Onderwerp: Bezoek-historie

RSJ 17/0787/GA, 3 juli 2017, beroep
Uitspraakdatum:03-07-2017

Dit onderwerp bevat de volgende rubrieken.

Uitspraak

nummer: 17/787/GA

betreft: [klager] datum: 3 juli 2017

De beroepscommissie als bedoeld in artikel 69, tweede lid, van de Penitentiaire beginselenwet (Pbw) heeft kennisgenomen van een bij het secretariaat van de Raad ingekomen beroepschrift van

de directeur van de penitentiaire inrichting (p.i.) Almere,

gericht tegen een uitspraak van 21 februari 2017 van de beklagcommissie bij de p.i. Almere, gegeven op een klacht van [...], verder te noemen klager,

alsmede van de overige stukken, waaronder de uitspraak waarvan beroep, welke in afschrift aan deze uitspraak is gehecht.

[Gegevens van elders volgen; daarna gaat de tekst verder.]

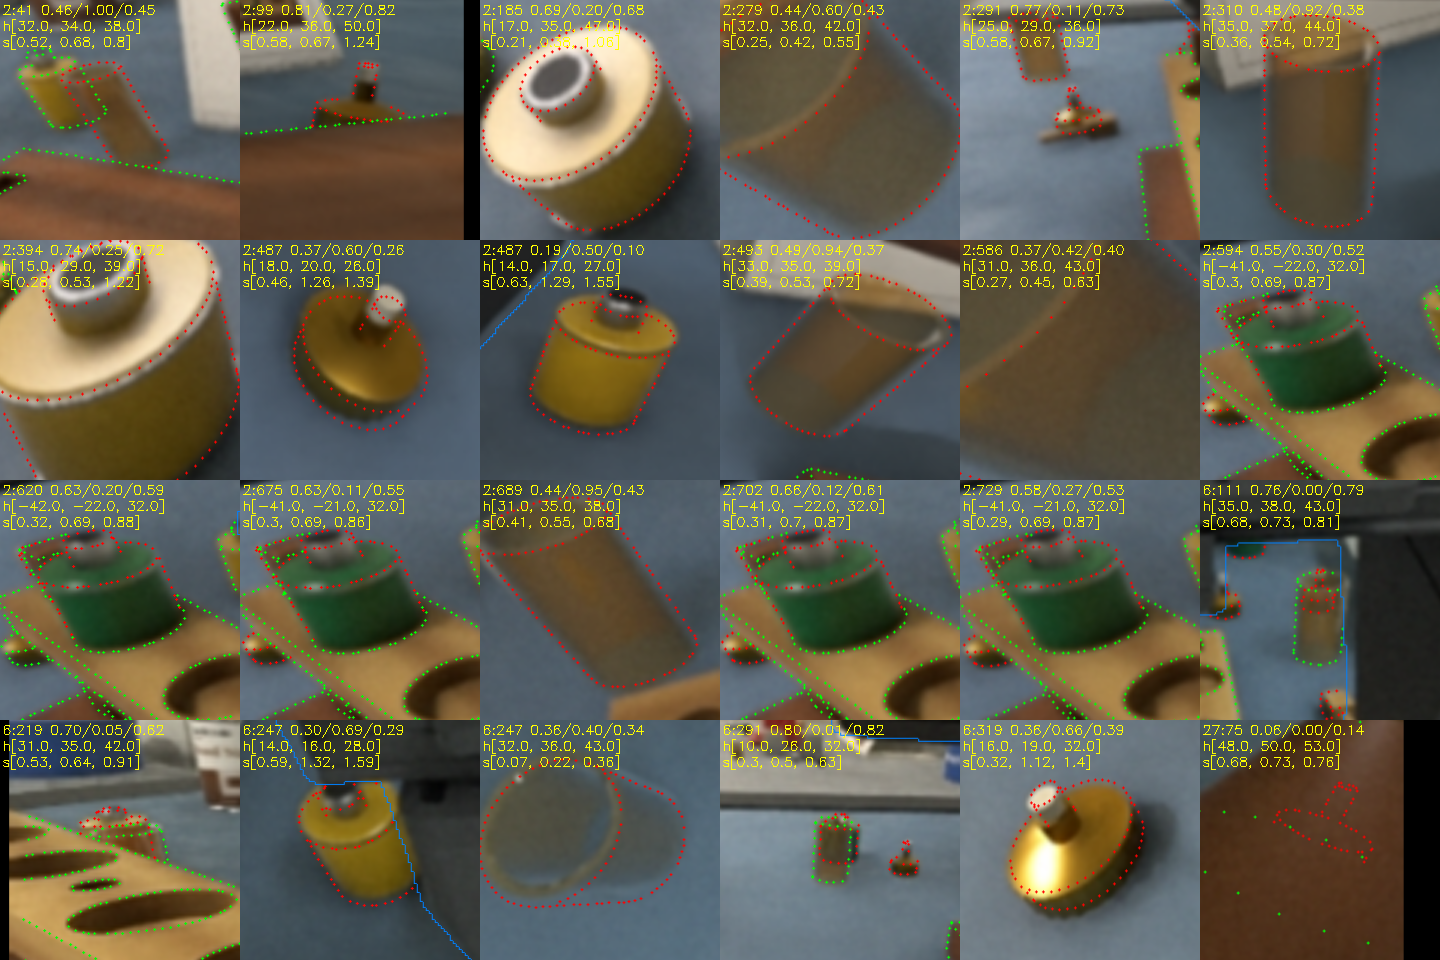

Ter zitting van de beroepscommissie van 23 mei 2017, gehouden in het Justitieel Complex Zaanstad, is gehoord [...], juridisch medewerker van de p.i. Almere.
Hoewel voor klagers vervoer naar de zitting was zorg gedragen, heeft hij daarvan geen gebruik gemaakt.

Op grond van haar onderzoek overweegt en beslist de beroepscommissie als volgt:

1. De inhoud van het beklag en de uitspraak van de beklagcommissie
Het beklag betreft een disciplinaire straf van vijf dagen opsluiting in een andere verblijfsruimte dan een strafcel zonder televisie (AB2016-679).

De beklagcommissie heeft het beklag gegrond verklaard en een tegemoetkoming toegekend van € 37,50 op de gronden als in de aangehechte uitspraak weergegeven.

2. De standpunten van de directeur en klager
Namens de directeur is in beroep het tegenover de beklagcommissie ingenomen standpunt als volgt toegelicht.
Klager was bekend met drugsgebruik. Hij ontkent dat ook niet. Bij de celinspectie is gebruik gemaakt van een gecertificeerde drugshond vergezeld van de begeleider. De drugshond heeft een zitmelding gegeven en daarna is het bolletje hasj gevonden. Het
bolletje had het uiterlijk en de geur van hasj. Hier is sprake van een samenstel van omstandigheden, waarbij het niet nodig is om de substantie van het bolletje ook nog te testen. Desgevraagd deelt D. van der Leeden mee dat een drugshond ook een
zitmelding geeft als iemand of iets in aanraking is geweest met drugs. Hoe lang de drugshond een zitmelding geeft na het moment waarop die aanraking heeft plaatsgevonden, is niet bekend.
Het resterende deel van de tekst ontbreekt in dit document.